Excellence des exclus

Souvent, l'exigence à laquelle une personne s'oblige est proportionnelle au sentiment de sa propre surveillance que lui inspire un cadre où chacun de ses gestes et mots risque d'être inspecté à son détriment. La pression omniprésente et constante de tous ces potentiels « témoins à charge » qui l'environnent induit une discipline où nulle erreur n'est permise, et où la menace perpétuelle pèse avec rigueur sur celui qui est contraint de se diriger avec exactitude. L'enjeu personnel d'un tel soin n'est pas juste une recherche décorative d'exemplarité ou de gloire, mais la liberté voire la vie : c'est pour sa sécurité qu'il ne doit jamais faillir. Il ne faut pas s'étonner qu'en Europe les Juifs furent en général des êtres d'excellence : ils n'en avaient guère le choix, ils craignaient le commandement tacite d'une société qui ne les tolérait qu'impeccables, et ne se permettant pas une détente qu'on leur aurait durement reprochée, ils étaient bons parce qu'au moindre signe d'un défaut chacun était prêt à les pourchasser hors de proportion. Une sévérité individuelle, issue d'une austérité collective, devient le mode de conduite de celui pour qui le contrôle de soi est une condition de la tranquillité personnelle, voilà pourquoi foncièrement, en dépit de l'injustice, toute discrimination améliore celui qui en pâtit, le forçant à réaliser parmi ses dominateurs une maîtrise irréprochable. Mais on trouve au même niveau de contenance les artistes controversés qui se tiennent sur une ligne proche de l'illégalité périlleuse où, faute de vouloir renier leurs opinions, ils se savent continuellement près de subir des poursuites, ce qui leur impose une compétence élevée, comme un Dieudonné dont les spectacles démontrent une tenue qui relève du théâtre de composition davantage que du simple amuseur. J'ose dire que le harcèlement contre le Juif historique exerça une influence comparable, sinon identique, à celui contre l'antisémite actuel qui n'a pas d'autre choix que de se préparer impeccablement au tracas de la foule – qu'on voie avec quel esprit les polémistes habitués, des Zemmour ou Mélenchon, ont appris à leurs dépens à user du verbe et à prévenir les assauts, à maintenir leurs vigilances et à parfaire leurs prestations.

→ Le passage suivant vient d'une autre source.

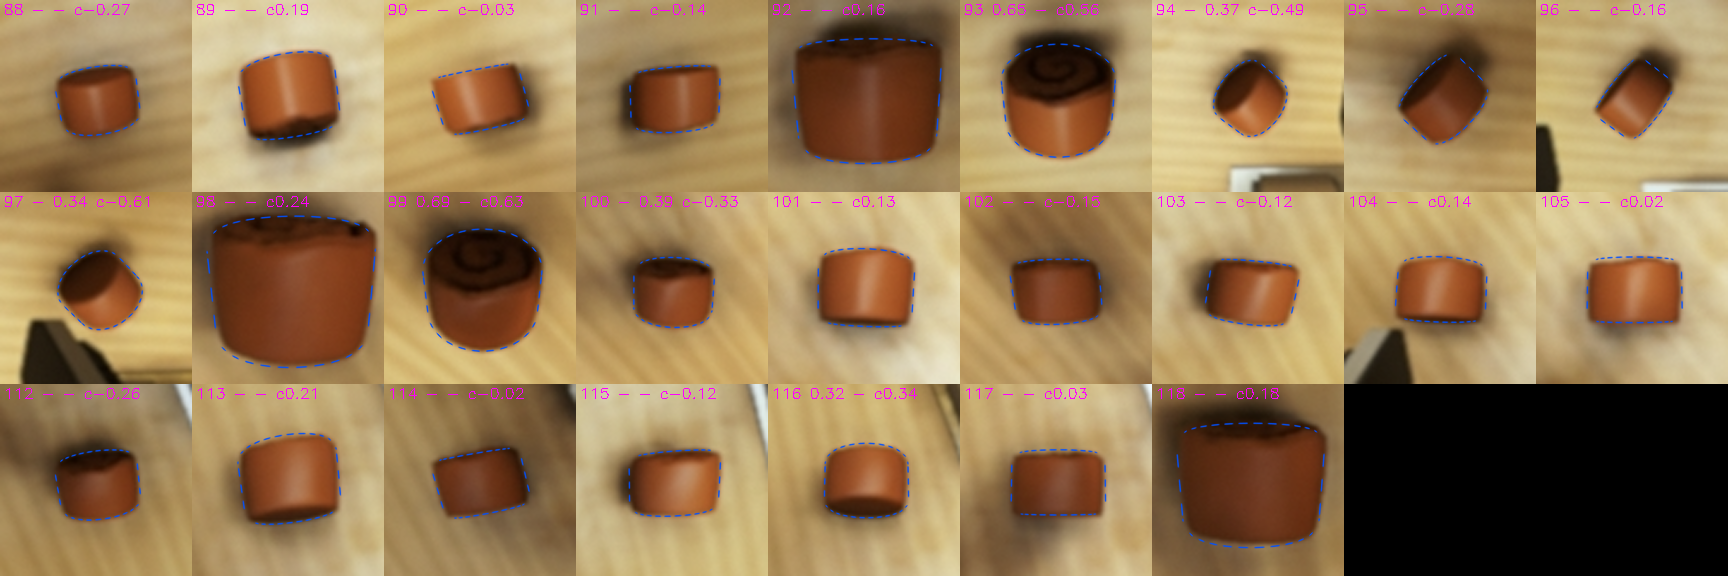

De tous temps, le paria est le supérieur tant que seul son travail le défend de l'opprobre : accordez-lui un soutien, une défense, un prétexte, et il déchoit de force et devient commun, pire encore si vous lui confiez du pouvoir en raison de sa minorité. Il ne faut à l'excellence aucune excuse aux erreurs si elle veut se conserver au sommet, c'est la raison pour laquelle toute société de caste comme la nôtre ne porte à sa tête que des négligents et des faillis, ou vertueux seulement par conviction plutôt que par nécessité, parce que des facilitations et sympathies y autorisent et atténuent la faute. L'exigence s'entretient par la peur de responsabilités lourdes en cas d'échec, même par l'appréhension de la plus inique punition pour une peccadille. C'est en quoi il y a du bon à être pourchassé par des meutes visibles : les aboyeurs constituent un troupeau vil et qui stagne, tandis que leur proie doit développer un moyen de défense et rivaliser d'habileté ; ainsi sa chair reste-t-elle coriace et presque impénétrable tant qu'elle se sait sous la menace des crocs qui veulent l'entamer.